Wladimir de Gaulle?

MOSKAU – Die größte Enttäuschung der postkommunistischen Ära war das Versäumnis des Westens, insbesondere Europas, eine erfolgreiche Beziehung zu Russland aufzubauen. Die meisten politischen Entscheidungsträger und Experten hatten erwartet, dass Russland sich nach einer unweigerlich mühsamen Übergangszeit den Vereinigten Staaten und Europa in einer strategischen und wirtschaftlichen Partnerschaft anschließen würde, die auf gemeinsamen Interessen und Werten beruht. Das Tempo des Wandels war vielleicht ungewiss, nicht jedoch seine Richtung. Wladimir Putins massiver Wahlsieg bei den Wahlen zur Duma in dieser Woche hat diese Vorstellung Lügen gestraft.
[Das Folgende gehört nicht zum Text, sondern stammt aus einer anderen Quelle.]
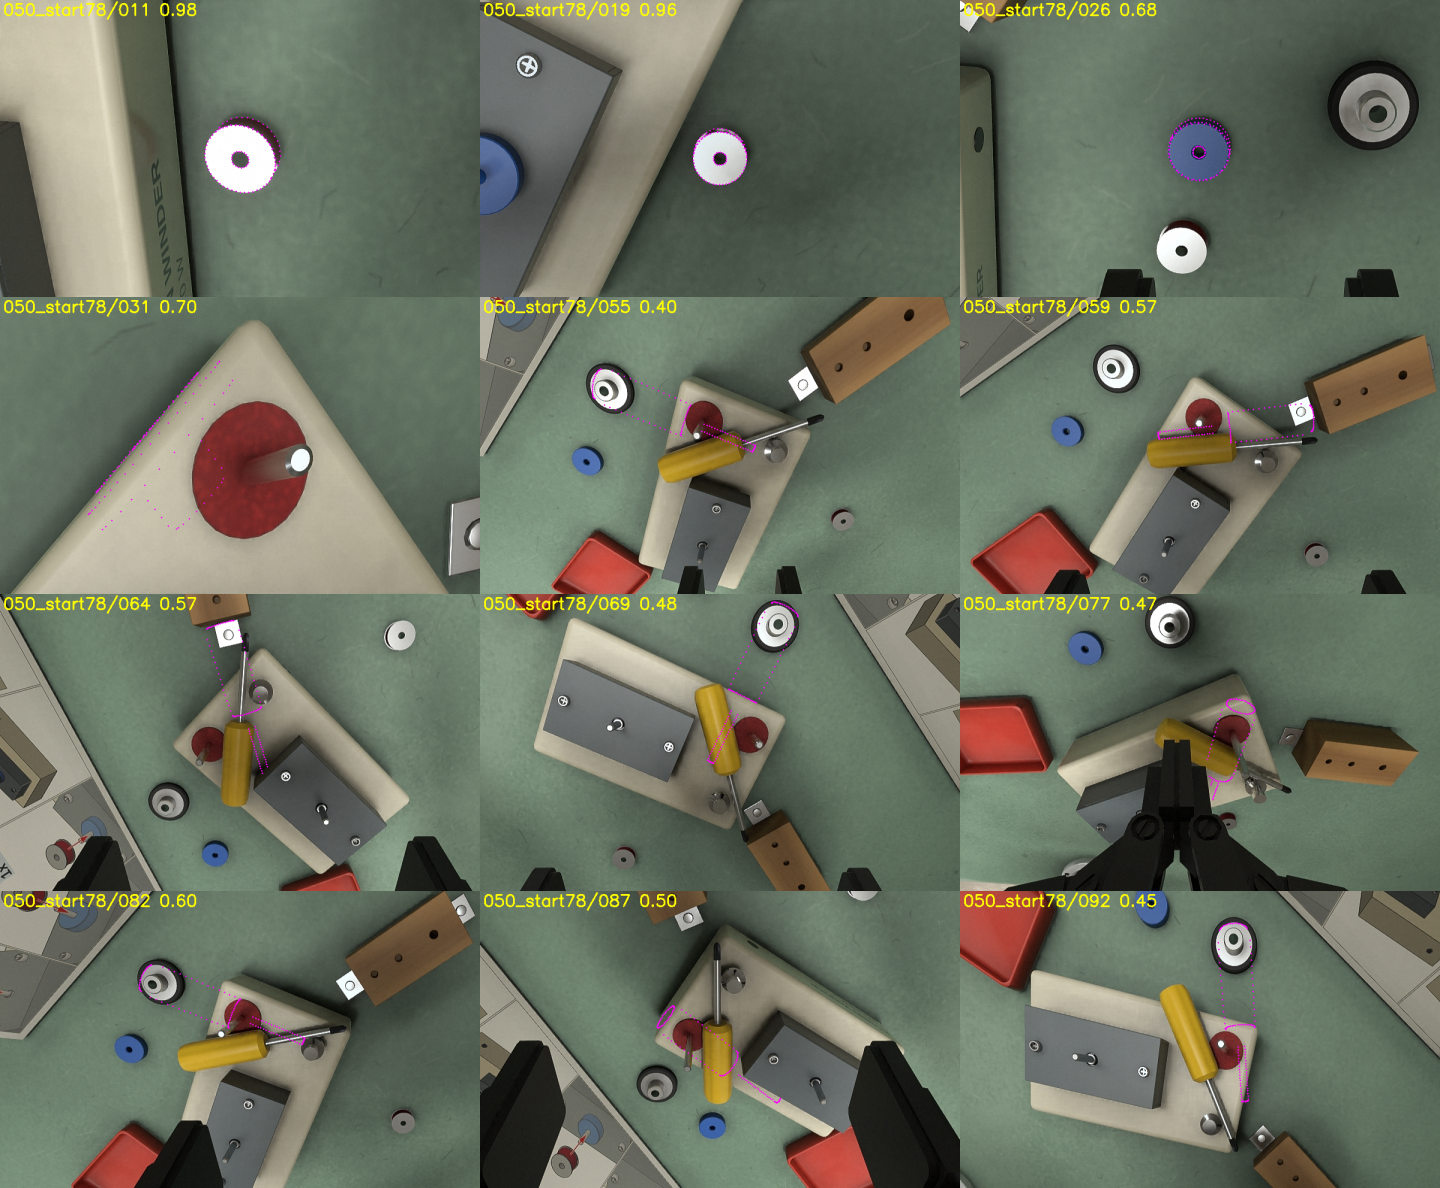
Die gemeinsamen Interessen sind heute geschrumpft und die Werte auseinandergegangen. Ein wiedererwachendes Russland ist die erste revisionistische Macht der Welt, die einen Status quo ablehnt, der auf der Vorstellung beruht, der Westen habe den Kalten Krieg gewonnen. Seine beiden Supermachtvorzüge – Atomwaffen und Energie – verleihen ihm eine potenzielle Führungsrolle gegenüber allen unbedeutenderen Mächten, die mit ihrer Position in der Welt nicht zufrieden sind. Eine potenzielle Achse Russland-China, die auf dem gemeinsamen Widerstand gegen die US-Vorherrschaft gründet, trägt bereits den Keim einer neuen Bipolarität.

Die westlichen Erwartungen an die Laufbahn des postkommunistischen Russlands beruhten auf drei Annahmen, die sich als falsch herausstellten. Erstens war ein Großteil der russischen Elite nicht der Ansicht, dass der Verlust des Großreichs unumkehrbar war. Zweitens zerschlug der Unilateralismus der Regierung Bush den Glauben daran, dass die USA in der Welt weiterhin eine „multilaterale“ Führungsposition übernehmen würden. Der US-Unilateralismus veranlasste Russland sogar dazu, seine eigene unilaterale Politik zu verfolgen. Drittens ist Russland wider Erwarten wirtschaftlich noch nicht in den Westen (vor allem Europa) integriert.